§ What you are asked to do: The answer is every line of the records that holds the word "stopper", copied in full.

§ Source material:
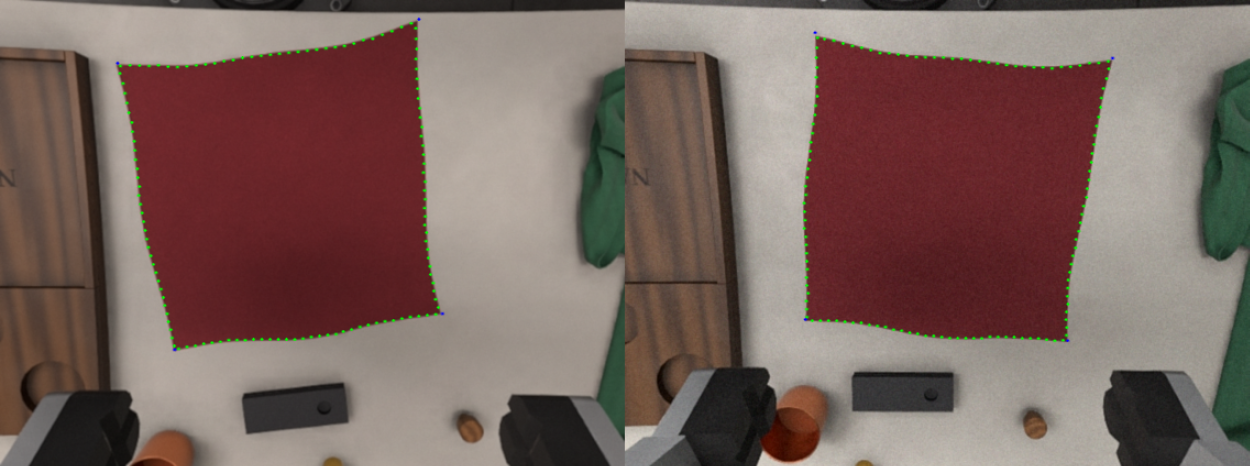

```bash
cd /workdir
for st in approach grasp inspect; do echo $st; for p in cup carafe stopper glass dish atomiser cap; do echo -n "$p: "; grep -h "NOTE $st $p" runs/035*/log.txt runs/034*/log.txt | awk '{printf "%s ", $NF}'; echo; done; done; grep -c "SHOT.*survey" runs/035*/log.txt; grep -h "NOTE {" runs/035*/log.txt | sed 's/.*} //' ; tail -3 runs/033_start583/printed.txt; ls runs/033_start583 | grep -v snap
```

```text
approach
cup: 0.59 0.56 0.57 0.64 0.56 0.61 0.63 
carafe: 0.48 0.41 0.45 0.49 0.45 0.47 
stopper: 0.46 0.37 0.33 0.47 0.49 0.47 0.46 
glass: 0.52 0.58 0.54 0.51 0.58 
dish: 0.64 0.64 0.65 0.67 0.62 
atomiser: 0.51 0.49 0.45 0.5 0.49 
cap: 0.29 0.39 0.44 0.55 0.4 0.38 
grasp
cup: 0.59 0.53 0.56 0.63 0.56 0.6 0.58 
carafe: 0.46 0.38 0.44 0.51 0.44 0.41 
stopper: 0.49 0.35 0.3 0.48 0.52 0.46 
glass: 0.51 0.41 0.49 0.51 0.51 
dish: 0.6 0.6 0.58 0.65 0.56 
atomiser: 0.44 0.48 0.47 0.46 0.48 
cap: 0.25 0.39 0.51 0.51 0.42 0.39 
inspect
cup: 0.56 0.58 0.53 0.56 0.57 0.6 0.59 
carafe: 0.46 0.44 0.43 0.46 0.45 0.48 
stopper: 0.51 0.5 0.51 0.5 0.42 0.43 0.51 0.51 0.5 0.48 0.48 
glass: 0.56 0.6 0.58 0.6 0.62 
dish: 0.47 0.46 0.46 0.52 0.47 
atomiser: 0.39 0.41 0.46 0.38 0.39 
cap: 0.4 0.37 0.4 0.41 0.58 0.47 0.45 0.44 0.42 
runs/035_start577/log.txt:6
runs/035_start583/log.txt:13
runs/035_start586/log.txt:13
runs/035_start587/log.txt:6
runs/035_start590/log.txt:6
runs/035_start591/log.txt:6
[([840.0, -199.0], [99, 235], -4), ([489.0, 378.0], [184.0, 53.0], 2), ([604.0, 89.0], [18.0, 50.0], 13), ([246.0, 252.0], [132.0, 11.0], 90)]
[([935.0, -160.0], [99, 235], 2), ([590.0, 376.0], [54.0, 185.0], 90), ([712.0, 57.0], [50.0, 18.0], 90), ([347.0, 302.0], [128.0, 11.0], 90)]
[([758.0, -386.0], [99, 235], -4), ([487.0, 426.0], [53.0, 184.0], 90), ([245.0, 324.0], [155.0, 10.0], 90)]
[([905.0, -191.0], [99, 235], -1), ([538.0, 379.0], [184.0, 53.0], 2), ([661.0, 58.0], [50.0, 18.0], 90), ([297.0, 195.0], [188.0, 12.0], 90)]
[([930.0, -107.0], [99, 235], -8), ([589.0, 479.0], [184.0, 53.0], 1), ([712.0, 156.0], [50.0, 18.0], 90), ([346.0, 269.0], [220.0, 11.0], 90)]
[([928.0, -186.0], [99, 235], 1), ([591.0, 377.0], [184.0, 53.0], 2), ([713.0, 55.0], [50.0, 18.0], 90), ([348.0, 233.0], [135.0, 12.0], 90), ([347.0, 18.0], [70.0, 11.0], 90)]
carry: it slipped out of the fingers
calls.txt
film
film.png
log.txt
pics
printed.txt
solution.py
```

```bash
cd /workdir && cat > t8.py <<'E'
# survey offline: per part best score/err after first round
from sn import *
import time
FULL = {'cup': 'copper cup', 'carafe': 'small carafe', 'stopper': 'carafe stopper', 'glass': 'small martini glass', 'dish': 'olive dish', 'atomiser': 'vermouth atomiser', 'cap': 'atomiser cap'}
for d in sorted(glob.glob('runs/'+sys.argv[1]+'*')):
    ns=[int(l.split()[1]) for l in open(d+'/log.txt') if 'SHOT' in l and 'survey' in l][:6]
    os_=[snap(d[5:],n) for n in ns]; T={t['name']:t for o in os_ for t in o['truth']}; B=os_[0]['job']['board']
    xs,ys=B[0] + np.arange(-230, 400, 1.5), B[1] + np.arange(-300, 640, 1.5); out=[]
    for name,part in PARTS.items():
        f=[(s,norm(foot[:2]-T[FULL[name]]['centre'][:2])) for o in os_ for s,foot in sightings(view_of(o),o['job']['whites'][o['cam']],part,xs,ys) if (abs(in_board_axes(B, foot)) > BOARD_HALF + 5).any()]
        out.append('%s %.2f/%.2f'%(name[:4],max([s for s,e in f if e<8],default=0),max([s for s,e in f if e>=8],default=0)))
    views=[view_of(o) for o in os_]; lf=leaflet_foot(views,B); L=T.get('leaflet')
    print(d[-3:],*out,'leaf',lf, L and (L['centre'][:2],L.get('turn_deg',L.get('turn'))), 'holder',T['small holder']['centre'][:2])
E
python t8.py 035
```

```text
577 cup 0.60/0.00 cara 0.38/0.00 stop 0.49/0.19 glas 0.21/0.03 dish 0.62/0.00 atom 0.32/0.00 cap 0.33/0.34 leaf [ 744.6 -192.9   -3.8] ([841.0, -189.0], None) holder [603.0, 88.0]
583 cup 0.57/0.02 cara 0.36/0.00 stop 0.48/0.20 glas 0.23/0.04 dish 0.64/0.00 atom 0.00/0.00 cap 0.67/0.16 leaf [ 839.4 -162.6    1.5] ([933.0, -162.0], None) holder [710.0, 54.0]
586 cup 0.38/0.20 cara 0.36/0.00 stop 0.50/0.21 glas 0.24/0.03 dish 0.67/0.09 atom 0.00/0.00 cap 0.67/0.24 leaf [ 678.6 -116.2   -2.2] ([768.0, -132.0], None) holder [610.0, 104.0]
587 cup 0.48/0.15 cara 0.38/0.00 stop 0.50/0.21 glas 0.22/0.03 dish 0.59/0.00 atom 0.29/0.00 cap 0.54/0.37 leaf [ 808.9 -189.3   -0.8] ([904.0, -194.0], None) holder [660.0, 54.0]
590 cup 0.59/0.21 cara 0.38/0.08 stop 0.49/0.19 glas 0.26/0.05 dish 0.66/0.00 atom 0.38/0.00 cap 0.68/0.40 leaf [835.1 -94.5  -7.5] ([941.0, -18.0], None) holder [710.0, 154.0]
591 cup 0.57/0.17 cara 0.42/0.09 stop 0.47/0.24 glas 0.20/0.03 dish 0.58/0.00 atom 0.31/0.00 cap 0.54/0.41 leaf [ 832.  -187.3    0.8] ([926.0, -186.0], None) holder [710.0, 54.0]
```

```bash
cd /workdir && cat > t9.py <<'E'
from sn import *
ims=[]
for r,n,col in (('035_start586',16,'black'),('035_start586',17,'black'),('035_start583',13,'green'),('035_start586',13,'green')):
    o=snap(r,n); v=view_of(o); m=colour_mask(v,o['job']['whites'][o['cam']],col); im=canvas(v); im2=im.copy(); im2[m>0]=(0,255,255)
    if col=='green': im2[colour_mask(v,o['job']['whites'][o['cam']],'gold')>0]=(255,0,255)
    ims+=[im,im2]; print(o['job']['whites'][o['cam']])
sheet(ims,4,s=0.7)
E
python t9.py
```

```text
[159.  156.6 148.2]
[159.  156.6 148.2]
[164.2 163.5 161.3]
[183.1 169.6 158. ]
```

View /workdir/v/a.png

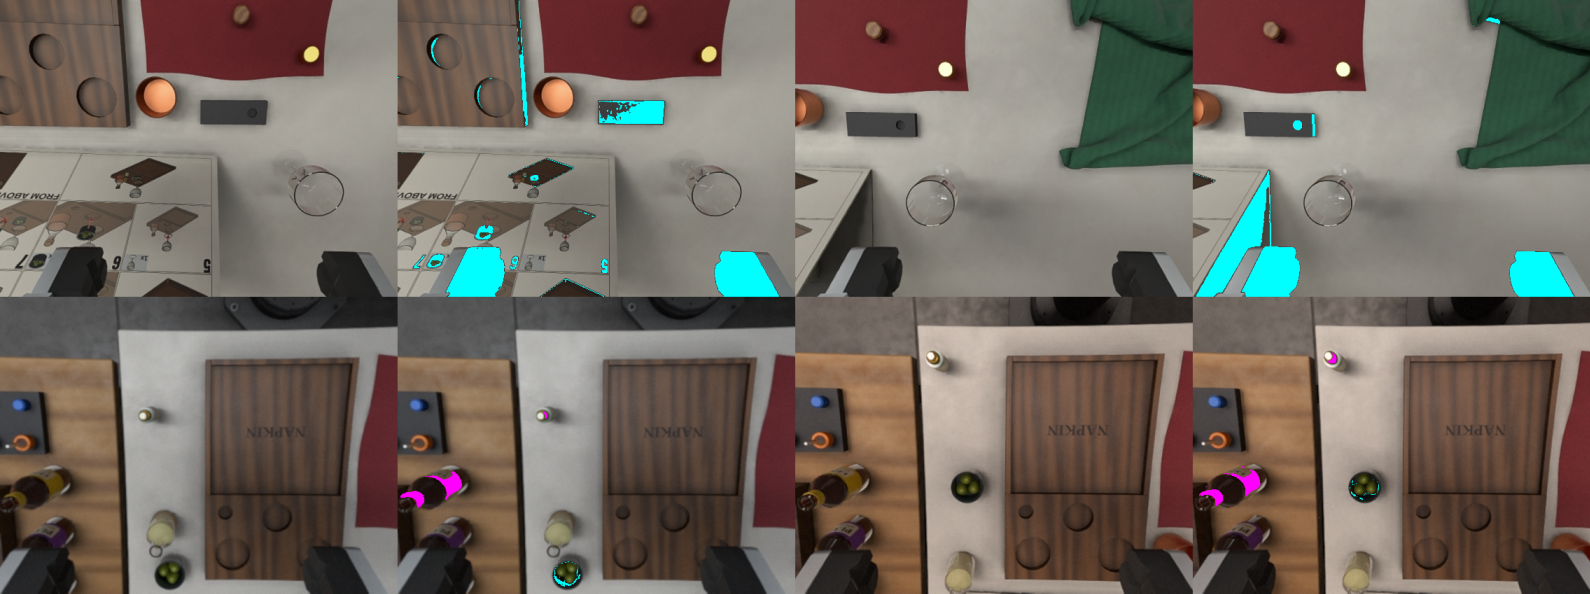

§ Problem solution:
for st in approach grasp inspect; do echo $st; for p in cup carafe stopper glass dish atomiser cap; do echo -n "$p: "; grep -h "NOTE $st $p" runs/035*/log.txt runs/034*/log.txt | awk '{printf "%s ", $NF}'; echo; done; done; grep -c "SHOT.*survey" runs/035*/log.txt; grep -h "NOTE {" runs/035*/log.txt | sed 's/.*} //' ; tail -3 runs/033_start583/printed.txt; ls runs/033_start583 | grep -v snap
stopper: 0.46 0.37 0.33 0.47 0.49 0.47 0.46 
stopper: 0.49 0.35 0.3 0.48 0.52 0.46 
stopper: 0.51 0.5 0.51 0.5 0.42 0.43 0.51 0.51 0.5 0.48 0.48 
FULL = {'cup': 'copper cup', 'carafe': 'small carafe', 'stopper': 'carafe stopper', 'glass': 'small martini glass', 'dish': 'olive dish', 'atomiser': 'vermouth atomiser', 'cap': 'atomiser cap'}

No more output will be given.